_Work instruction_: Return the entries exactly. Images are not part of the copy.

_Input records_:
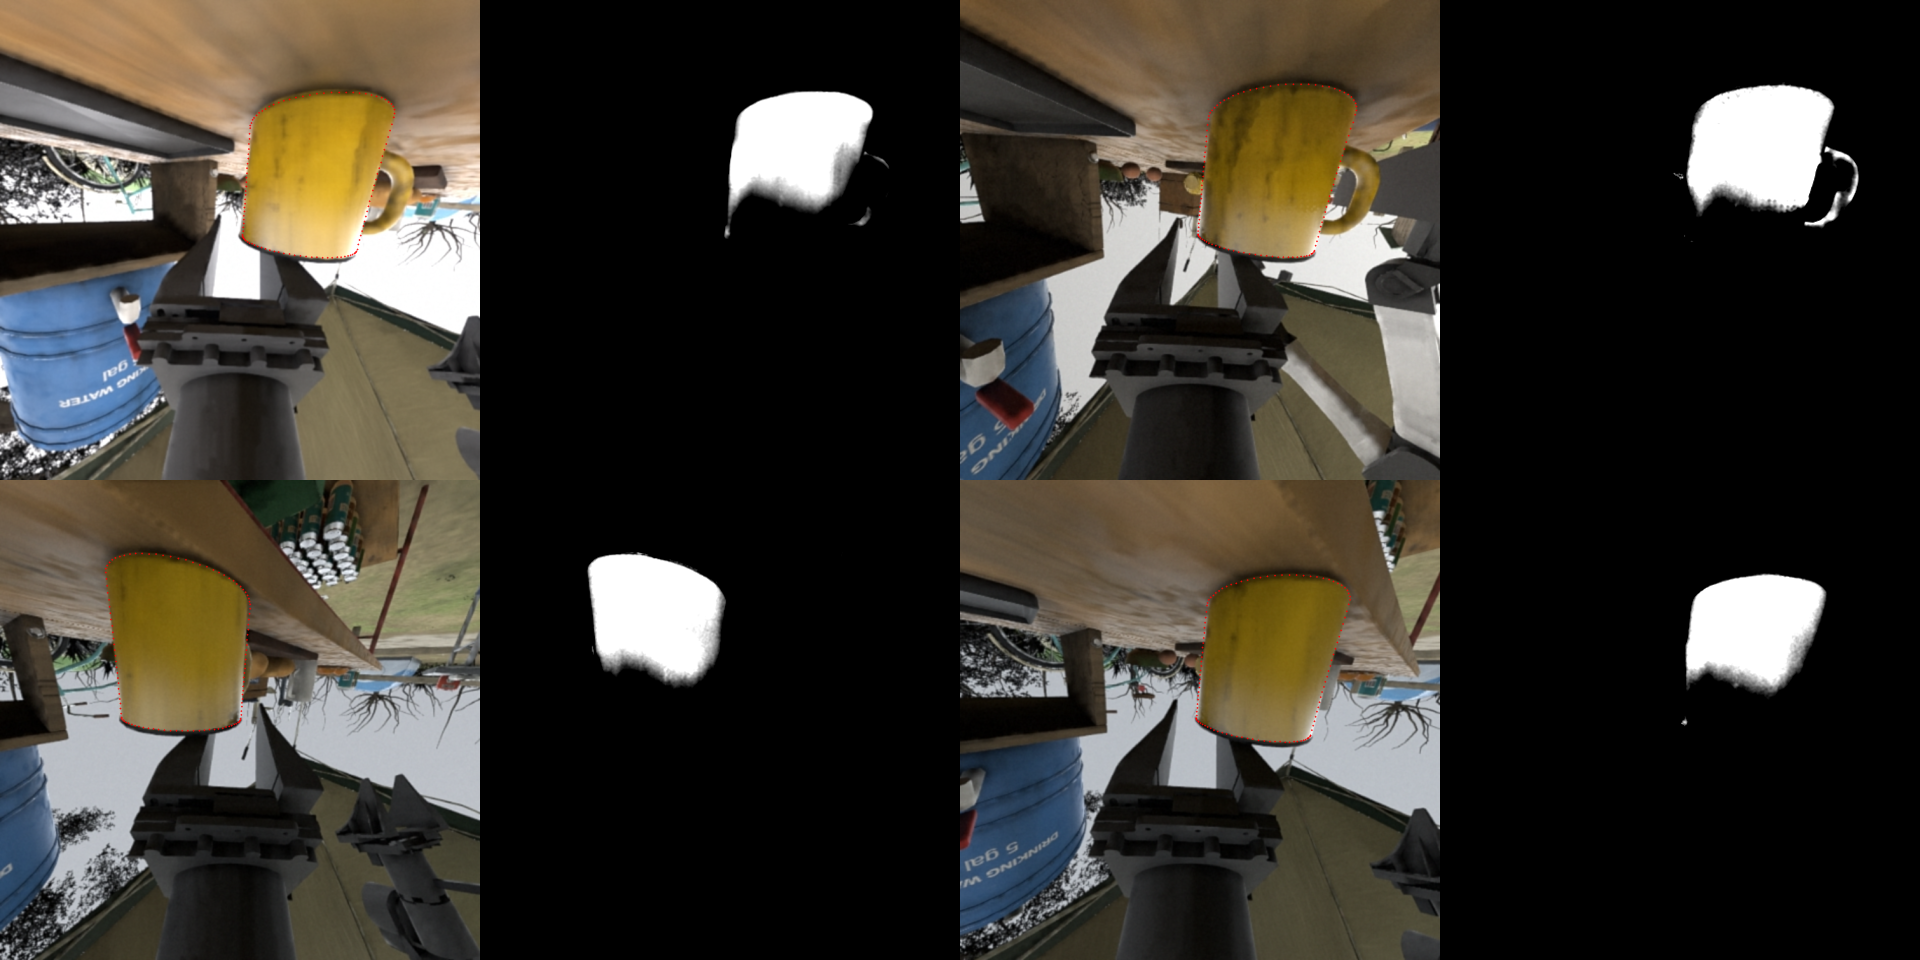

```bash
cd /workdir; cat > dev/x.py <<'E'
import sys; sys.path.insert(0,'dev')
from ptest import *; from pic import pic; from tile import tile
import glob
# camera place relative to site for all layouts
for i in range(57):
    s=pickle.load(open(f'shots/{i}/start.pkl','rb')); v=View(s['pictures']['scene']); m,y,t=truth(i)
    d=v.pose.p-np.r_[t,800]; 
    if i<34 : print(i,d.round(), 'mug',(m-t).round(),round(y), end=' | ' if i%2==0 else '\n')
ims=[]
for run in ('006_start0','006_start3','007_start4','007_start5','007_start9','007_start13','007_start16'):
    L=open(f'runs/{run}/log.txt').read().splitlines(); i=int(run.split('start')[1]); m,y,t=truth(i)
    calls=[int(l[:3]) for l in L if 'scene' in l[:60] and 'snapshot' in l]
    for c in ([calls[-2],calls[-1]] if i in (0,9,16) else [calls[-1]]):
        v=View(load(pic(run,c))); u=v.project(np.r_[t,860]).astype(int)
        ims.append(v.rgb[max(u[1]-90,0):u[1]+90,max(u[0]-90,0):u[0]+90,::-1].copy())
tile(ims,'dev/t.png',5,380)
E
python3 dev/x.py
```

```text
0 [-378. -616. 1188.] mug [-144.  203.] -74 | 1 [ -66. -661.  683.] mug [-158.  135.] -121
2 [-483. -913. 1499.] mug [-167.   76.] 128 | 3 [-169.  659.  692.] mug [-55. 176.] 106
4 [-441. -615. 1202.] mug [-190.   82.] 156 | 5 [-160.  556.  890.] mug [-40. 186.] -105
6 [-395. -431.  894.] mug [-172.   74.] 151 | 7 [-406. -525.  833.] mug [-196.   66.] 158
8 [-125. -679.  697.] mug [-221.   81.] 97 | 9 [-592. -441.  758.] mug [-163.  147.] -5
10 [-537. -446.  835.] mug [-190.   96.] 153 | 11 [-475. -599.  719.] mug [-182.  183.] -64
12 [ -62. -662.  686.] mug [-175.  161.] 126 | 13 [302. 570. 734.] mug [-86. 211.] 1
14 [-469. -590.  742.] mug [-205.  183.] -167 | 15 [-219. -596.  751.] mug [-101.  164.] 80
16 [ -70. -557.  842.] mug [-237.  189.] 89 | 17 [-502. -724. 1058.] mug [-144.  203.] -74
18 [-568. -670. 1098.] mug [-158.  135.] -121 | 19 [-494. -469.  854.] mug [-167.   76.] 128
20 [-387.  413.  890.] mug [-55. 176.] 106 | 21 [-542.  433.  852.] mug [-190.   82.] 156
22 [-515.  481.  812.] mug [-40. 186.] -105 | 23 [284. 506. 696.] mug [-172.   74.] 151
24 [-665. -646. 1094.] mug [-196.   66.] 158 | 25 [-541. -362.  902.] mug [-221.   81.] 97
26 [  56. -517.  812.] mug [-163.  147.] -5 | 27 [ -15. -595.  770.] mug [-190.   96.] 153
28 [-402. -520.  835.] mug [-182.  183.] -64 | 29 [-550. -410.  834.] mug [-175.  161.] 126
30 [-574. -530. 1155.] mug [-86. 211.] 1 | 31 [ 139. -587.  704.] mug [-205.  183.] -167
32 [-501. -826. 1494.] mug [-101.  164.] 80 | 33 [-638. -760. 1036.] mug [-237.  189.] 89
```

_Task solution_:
```bash
cd /workdir; cat > dev/x.py <<'E'
import sys; sys.path.insert(0,'dev')
from ptest import *; from pic import pic; from tile import tile
import glob
# camera place relative to site for all layouts
for i in range(57):
    s=pickle.load(open(f'shots/{i}/start.pkl','rb')); v=View(s['pictures']['scene']); m,y,t=truth(i)
    d=v.pose.p-np.r_[t,800]; 
    if i<34 : print(i,d.round(), 'mug',(m-t).round(),round(y), end=' | ' if i%2==0 else '\n')
ims=[]
for run in ('006_start0','006_start3','007_start4','007_start5','007_start9','007_start13','007_start16'):
    L=open(f'runs/{run}/log.txt').read().splitlines(); i=int(run.split('start')[1]); m,y,t=truth(i)
    calls=[int(l[:3]) for l in L if 'scene' in l[:60] and 'snapshot' in l]
    for c in ([calls[-2],calls[-1]] if i in (0,9,16) else [calls[-1]]):
        v=View(load(pic(run,c))); u=v.project(np.r_[t,860]).astype(int)
        ims.append(v.rgb[max(u[1]-90,0):u[1]+90,max(u[0]-90,0):u[0]+90,::-1].copy())
tile(ims,'dev/t.png',5,380)
E
python3 dev/x.py
```

```text
0 [-378. -616. 1188.] mug [-144.  203.] -74 | 1 [ -66. -661.  683.] mug [-158.  135.] -121
2 [-483. -913. 1499.] mug [-167.   76.] 128 | 3 [-169.  659.  692.] mug [-55. 176.] 106
4 [-441. -615. 1202.] mug [-190.   82.] 156 | 5 [-160.  556.  890.] mug [-40. 186.] -105
6 [-395. -431.  894.] mug [-172.   74.] 151 | 7 [-406. -525.  833.] mug [-196.   66.] 158
8 [-125. -679.  697.] mug [-221.   81.] 97 | 9 [-592. -441.  758.] mug [-163.  147.] -5
10 [-537. -446.  835.] mug [-190.   96.] 153 | 11 [-475. -599.  719.] mug [-182.  183.] -64
12 [ -62. -662.  686.] mug [-175.  161.] 126 | 13 [302. 570. 734.] mug [-86. 211.] 1
14 [-469. -590.  742.] mug [-205.  183.] -167 | 15 [-219. -596.  751.] mug [-101.  164.] 80
16 [ -70. -557.  842.] mug [-237.  189.] 89 | 17 [-502. -724. 1058.] mug [-144.  203.] -74
18 [-568. -670. 1098.] mug [-158.  135.] -121 | 19 [-494. -469.  854.] mug [-167.   76.] 128
20 [-387.  413.  890.] mug [-55. 176.] 106 | 21 [-542.  433.  852.] mug [-190.   82.] 156
22 [-515.  481.  812.] mug [-40. 186.] -105 | 23 [284. 506. 696.] mug [-172.   74.] 151
24 [-665. -646. 1094.] mug [-196.   66.] 158 | 25 [-541. -362.  902.] mug [-221.   81.] 97
26 [  56. -517.  812.] mug [-163.  147.] -5 | 27 [ -15. -595.  770.] mug [-190.   96.] 153
28 [-402. -520.  835.] mug [-182.  183.] -64 | 29 [-550. -410.  834.] mug [-175.  161.] 126
30 [-574. -530. 1155.] mug [-86. 211.] 1 | 31 [ 139. -587.  704.] mug [-205.  183.] -167
32 [-501. -826. 1494.] mug [-101.  164.] 80 | 33 [-638. -760. 1036.] mug [-237.  189.] 89
```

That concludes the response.